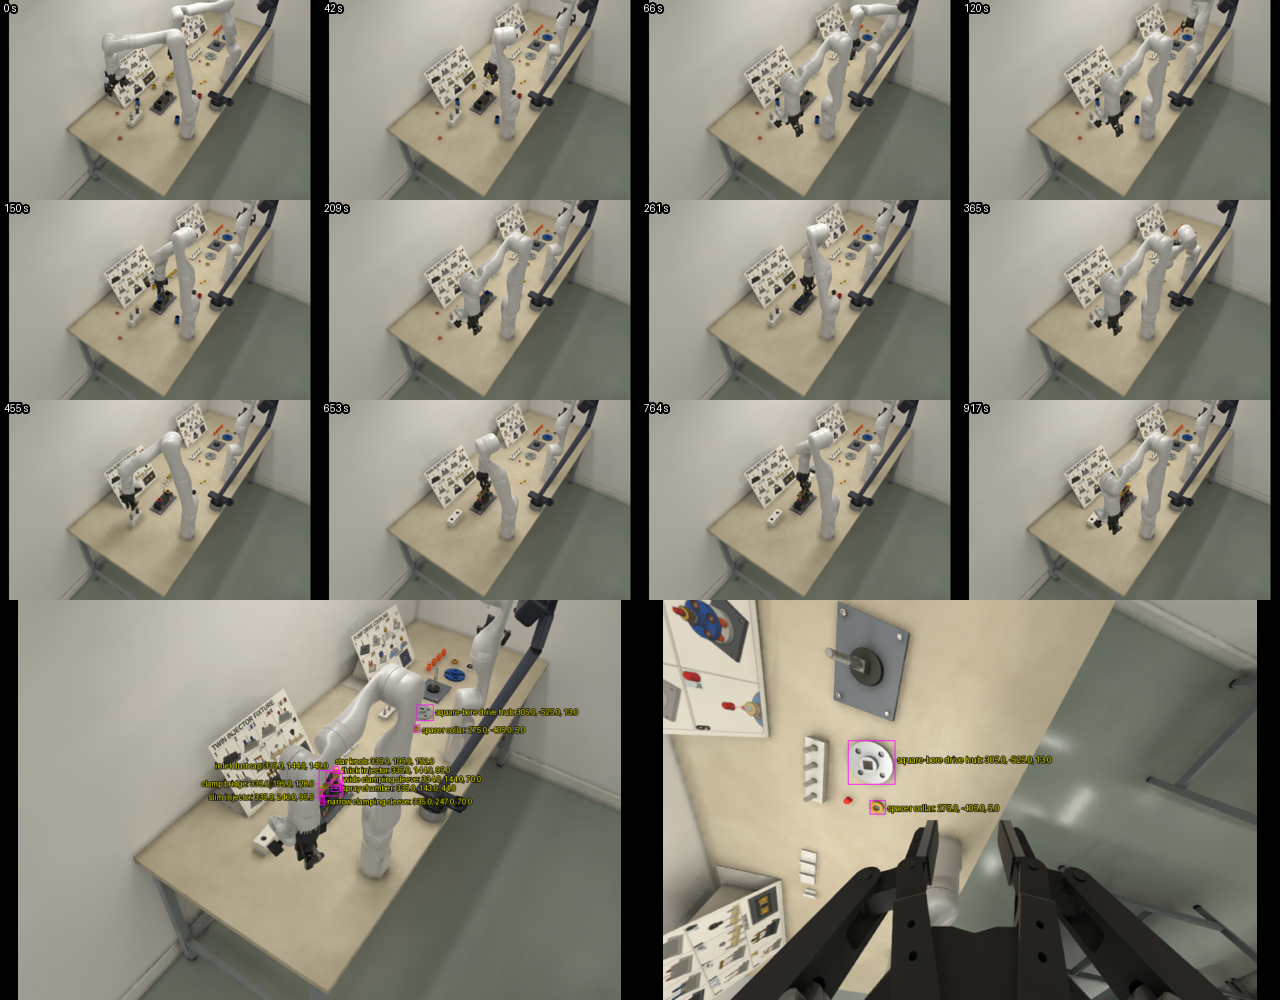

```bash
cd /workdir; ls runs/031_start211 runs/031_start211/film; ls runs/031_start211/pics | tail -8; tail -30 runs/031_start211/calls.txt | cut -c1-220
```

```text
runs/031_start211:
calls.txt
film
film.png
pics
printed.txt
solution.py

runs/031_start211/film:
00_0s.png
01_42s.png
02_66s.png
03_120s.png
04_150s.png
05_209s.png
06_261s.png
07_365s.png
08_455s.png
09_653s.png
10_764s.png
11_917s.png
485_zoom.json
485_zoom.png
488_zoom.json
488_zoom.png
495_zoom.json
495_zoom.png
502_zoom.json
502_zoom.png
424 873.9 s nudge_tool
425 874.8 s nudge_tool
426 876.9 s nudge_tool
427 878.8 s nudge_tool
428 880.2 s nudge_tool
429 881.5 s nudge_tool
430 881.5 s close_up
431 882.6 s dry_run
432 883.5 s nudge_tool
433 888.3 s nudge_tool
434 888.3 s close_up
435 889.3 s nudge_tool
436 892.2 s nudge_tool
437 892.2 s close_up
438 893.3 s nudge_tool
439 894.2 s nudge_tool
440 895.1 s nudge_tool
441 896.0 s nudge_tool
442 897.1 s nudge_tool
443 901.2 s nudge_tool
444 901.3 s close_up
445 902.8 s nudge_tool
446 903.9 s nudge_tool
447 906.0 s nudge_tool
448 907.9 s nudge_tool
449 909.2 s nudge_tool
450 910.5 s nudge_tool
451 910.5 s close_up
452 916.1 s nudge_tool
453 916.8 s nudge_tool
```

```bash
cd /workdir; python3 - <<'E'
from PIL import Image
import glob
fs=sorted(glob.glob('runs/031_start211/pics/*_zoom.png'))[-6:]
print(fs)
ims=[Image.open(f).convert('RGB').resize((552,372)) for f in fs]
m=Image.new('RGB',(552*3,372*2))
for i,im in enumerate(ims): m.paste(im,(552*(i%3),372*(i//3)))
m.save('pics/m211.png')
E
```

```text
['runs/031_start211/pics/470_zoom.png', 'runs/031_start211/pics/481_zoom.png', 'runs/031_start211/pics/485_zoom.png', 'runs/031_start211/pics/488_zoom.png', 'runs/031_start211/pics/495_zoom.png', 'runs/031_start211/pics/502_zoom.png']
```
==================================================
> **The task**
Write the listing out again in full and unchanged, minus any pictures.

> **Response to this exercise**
```bash
cd /workdir; ls runs/031_start211 runs/031_start211/film; ls runs/031_start211/pics | tail -8; tail -30 runs/031_start211/calls.txt | cut -c1-220
```

```text
runs/031_start211:
calls.txt
film
film.png
pics
printed.txt
solution.py

runs/031_start211/film:
00_0s.png
01_42s.png
02_66s.png
03_120s.png
04_150s.png
05_209s.png
06_261s.png
07_365s.png
08_455s.png
09_653s.png
10_764s.png
11_917s.png
485_zoom.json
485_zoom.png
488_zoom.json
488_zoom.png
495_zoom.json
495_zoom.png
502_zoom.json
502_zoom.png
424 873.9 s nudge_tool
425 874.8 s nudge_tool
426 876.9 s nudge_tool
427 878.8 s nudge_tool
428 880.2 s nudge_tool
429 881.5 s nudge_tool
430 881.5 s close_up
431 882.6 s dry_run
432 883.5 s nudge_tool
433 888.3 s nudge_tool
434 888.3 s close_up
435 889.3 s nudge_tool
436 892.2 s nudge_tool
437 892.2 s close_up
438 893.3 s nudge_tool
439 894.2 s nudge_tool
440 895.1 s nudge_tool
441 896.0 s nudge_tool
442 897.1 s nudge_tool
443 901.2 s nudge_tool
444 901.3 s close_up
445 902.8 s nudge_tool
446 903.9 s nudge_tool
447 906.0 s nudge_tool
448 907.9 s nudge_tool
449 909.2 s nudge_tool
450 910.5 s nudge_tool
451 910.5 s close_up
452 916.1 s nudge_tool
453 916.8 s nudge_tool
```

```bash
cd /workdir; python3 - <<'E'
from PIL import Image
import glob
fs=sorted(glob.glob('runs/031_start211/pics/*_zoom.png'))[-6:]
print(fs)
ims=[Image.open(f).convert('RGB').resize((552,372)) for f in fs]
m=Image.new('RGB',(552*3,372*2))
for i,im in enumerate(ims): m.paste(im,(552*(i%3),372*(i//3)))
m.save('pics/m211.png')
E
```

```text
['runs/031_start211/pics/470_zoom.png', 'runs/031_start211/pics/481_zoom.png', 'runs/031_start211/pics/485_zoom.png', 'runs/031_start211/pics/488_zoom.png', 'runs/031_start211/pics/495_zoom.png', 'runs/031_start211/pics/502_zoom.png']
```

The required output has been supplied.